Using High Performance Additives in Fused Filament Fabrication to Improve Mechanical Properties

Fused filament fabrication (FFF) is an extrusion-based additive manufacturing (AM) technique that uses thermoplastic filaments as the feedstock material to build objects from printed layers. The layer-wise build approach of this technology allows for tremendous flexibility in design, however there are a limited number of feedstock materials that produce printed structures with robust mechanical properties. Printed structures made by FFF usually suffer from mechanical anisotropy due to poor interfacial bonding of the filament material between successive layers. This introduces voids throughout the printed structure that act as stress concentrators and, as a, result the mechanical properties of FFF printed parts are inferior compared to the properties of the bulk material.
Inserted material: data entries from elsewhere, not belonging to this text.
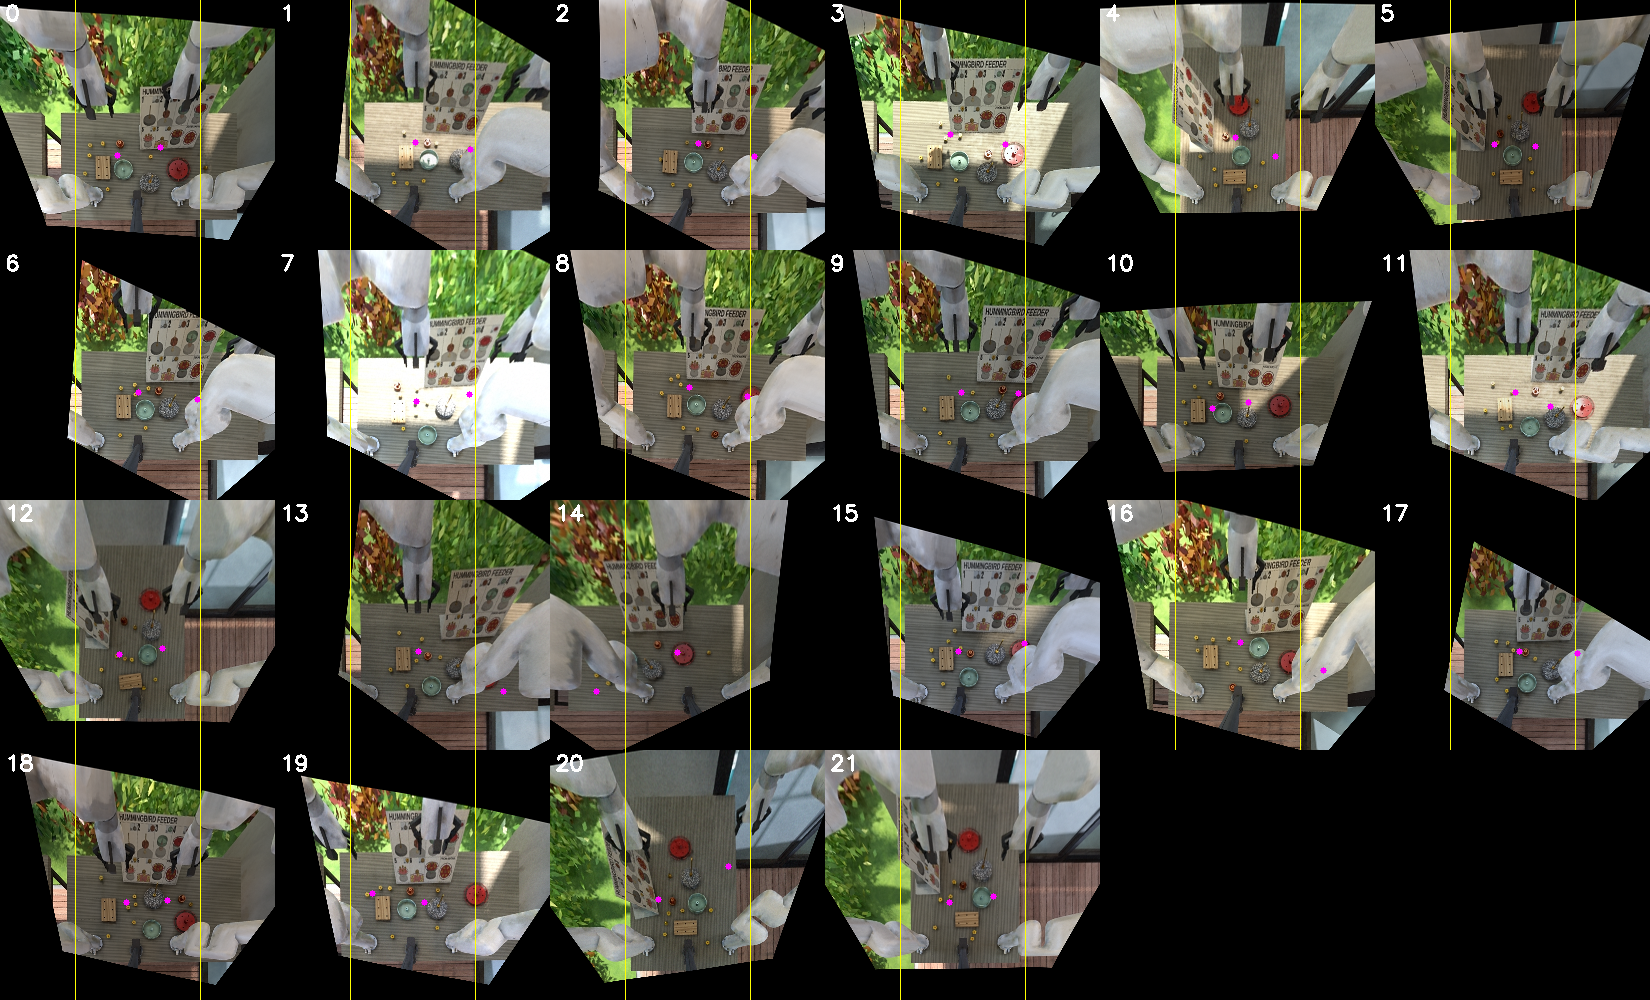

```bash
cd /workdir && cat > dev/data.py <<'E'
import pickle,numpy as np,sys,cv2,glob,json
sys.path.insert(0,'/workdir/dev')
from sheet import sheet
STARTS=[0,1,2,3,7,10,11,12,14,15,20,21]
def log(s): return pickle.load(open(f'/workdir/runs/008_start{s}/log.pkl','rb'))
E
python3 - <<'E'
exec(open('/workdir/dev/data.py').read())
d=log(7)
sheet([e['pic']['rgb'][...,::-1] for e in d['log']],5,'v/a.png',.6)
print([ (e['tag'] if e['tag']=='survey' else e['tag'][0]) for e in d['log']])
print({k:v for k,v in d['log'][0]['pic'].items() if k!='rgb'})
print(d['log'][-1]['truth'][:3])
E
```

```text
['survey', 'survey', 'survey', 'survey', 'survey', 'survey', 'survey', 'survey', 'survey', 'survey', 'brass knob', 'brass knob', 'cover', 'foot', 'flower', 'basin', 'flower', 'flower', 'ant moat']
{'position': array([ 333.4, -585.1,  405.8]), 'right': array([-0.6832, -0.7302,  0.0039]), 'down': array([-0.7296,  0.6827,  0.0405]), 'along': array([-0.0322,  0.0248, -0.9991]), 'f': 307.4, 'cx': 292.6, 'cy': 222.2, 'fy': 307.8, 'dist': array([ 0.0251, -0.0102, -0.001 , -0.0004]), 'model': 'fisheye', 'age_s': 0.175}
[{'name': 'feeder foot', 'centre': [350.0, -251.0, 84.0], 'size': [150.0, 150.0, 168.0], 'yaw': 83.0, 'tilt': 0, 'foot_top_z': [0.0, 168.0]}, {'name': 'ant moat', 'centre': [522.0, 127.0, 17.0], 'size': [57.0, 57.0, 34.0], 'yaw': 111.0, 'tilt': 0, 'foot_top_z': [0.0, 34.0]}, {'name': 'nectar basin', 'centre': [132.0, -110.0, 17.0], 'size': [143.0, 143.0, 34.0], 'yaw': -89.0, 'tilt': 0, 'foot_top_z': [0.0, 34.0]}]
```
This dissertation work focuses on developing stronger feedstock filament materials for FFF by polymer blending. To accomplish this I explored strategies for synthesizing and preparing polymer additives for polymer feedstocks. In addition, I examined how incorporating an engineering thermoplastic with excellent mechanical properties poly(2,6-dimethyl-1,4-phenylene oxide) (PPO) affects the mechanical properties of three commodity thermoplastics, polystyrene (PS), poly(acrylonitrile-styrene-acrylate) (ASA), and poly(acrylonitrile-butadiene-styrene) (ABS). The mechanical properties of each of these polymers were enhanced with the addition of PPO at low loading levels. Furthermore, ToF-SIMS analysis was conducted to assess the dispersion of PPO in the matrix polymers (ASA and ABS) at various loading levels. The results from this study strongly suggest that PPO is well distributed on the surface of the printed specimens. This demonstrates that is a polymer blending specifically by solution casting promotes uniform dispersion and distribution of polymer additives into intricate phase-separated matrices. These studies also show that polymer blending is a simple and yet powerful approach for developing new polymer-based feedstock materials with robust mechanical properties for printing by FFF.